Enzymatic substrate selectivity is critical for the precise control of metabolic pathways. In cases where chemically related substrates are present inside cells, robust mechanisms of substrate selectivity are required. Here, we report the mechanism utilized for catalytic ATP versus GTP selectivity during adenylate kinase (Adk) -mediated phosphorylation of AMP. Using NMR spectroscopy we found that while Adk adopts a catalytically competent and closed structural state in complex with ATP, the enzyme is arrested in a catalytically inhibited and open state in complex with GTP. X-ray crystallography experiments revealed that the interaction interfaces supporting ATP and GTP recognition, in part, are mediated by coinciding residues.
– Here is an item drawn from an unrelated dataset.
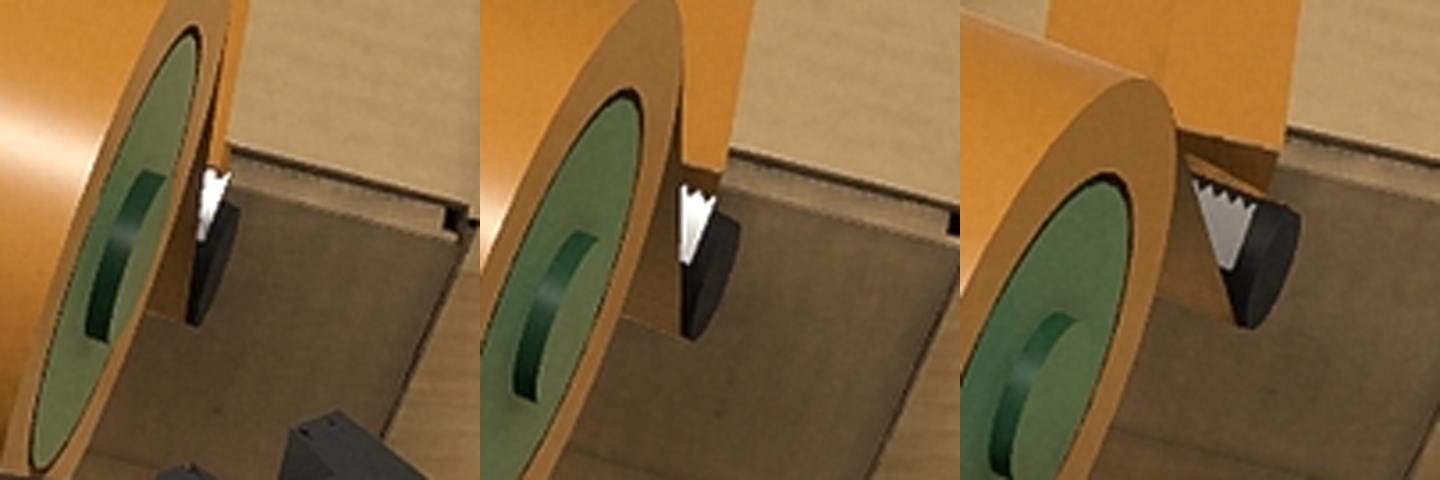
The mechanism provides an atomic view on how the cellular GTP pool is protected from Adk turnover, which is important because GTP has many specialized cellular functions. In further support of this mechanism, a structure-function analysis enabled by synthesis of ATP analogs suggests that a hydrogen bond between the adenine moiety and the backbone of the enzyme is vital for ATP selectivity. The importance of the hydrogen bond for substrate selectivity is likely general given the conservation of its location and orientation across the family of eukaryotic protein kinases.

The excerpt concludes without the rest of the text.